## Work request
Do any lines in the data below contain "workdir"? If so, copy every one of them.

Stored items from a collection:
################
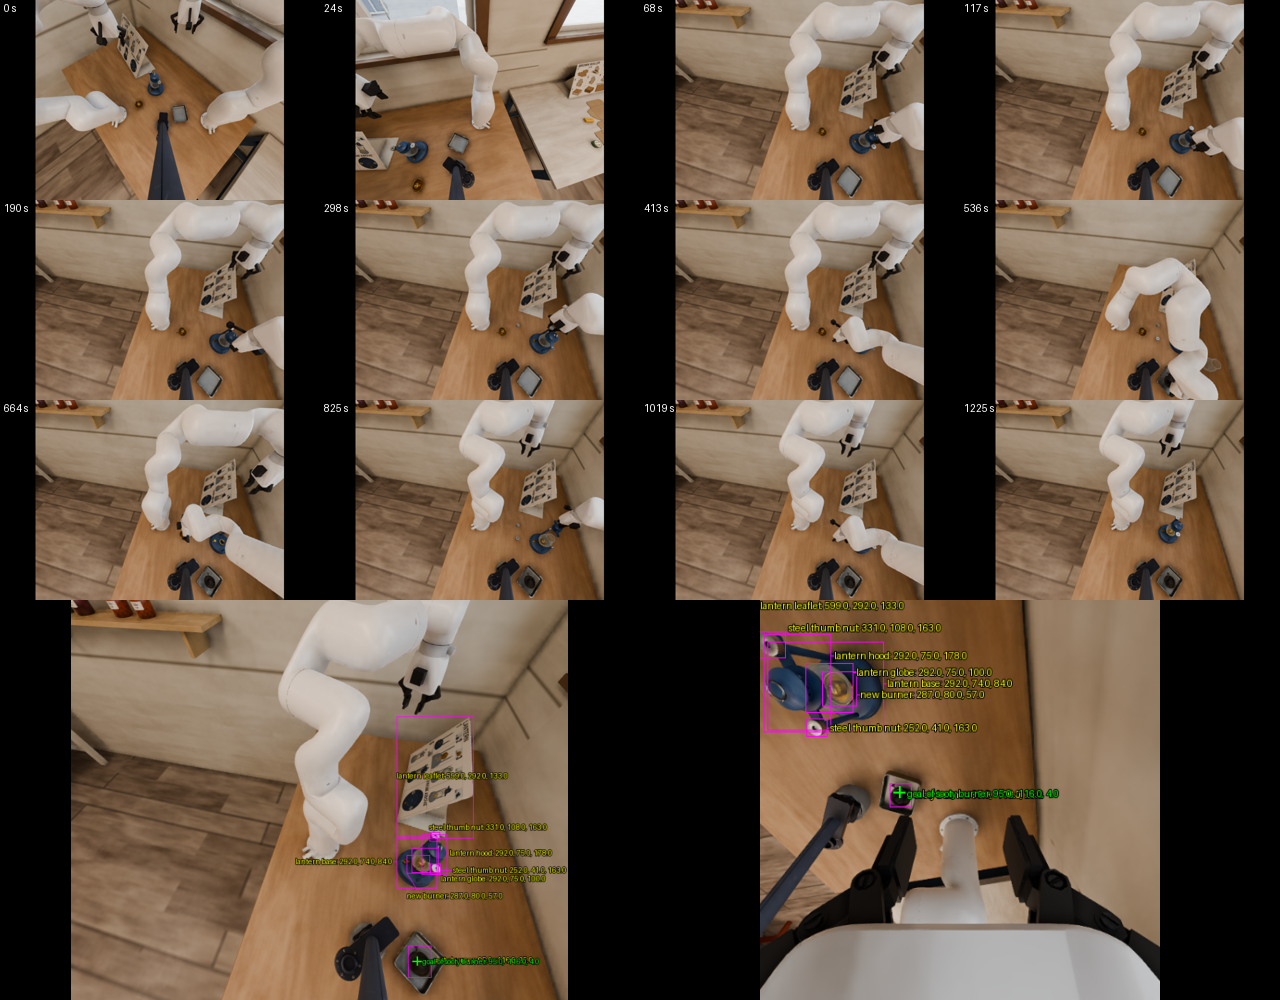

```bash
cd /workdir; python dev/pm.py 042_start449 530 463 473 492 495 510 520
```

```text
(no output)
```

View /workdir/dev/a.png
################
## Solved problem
cd /workdir; python dev/pm.py 042_start449 530 463 473 492 495 510 520
View /workdir/dev/a.png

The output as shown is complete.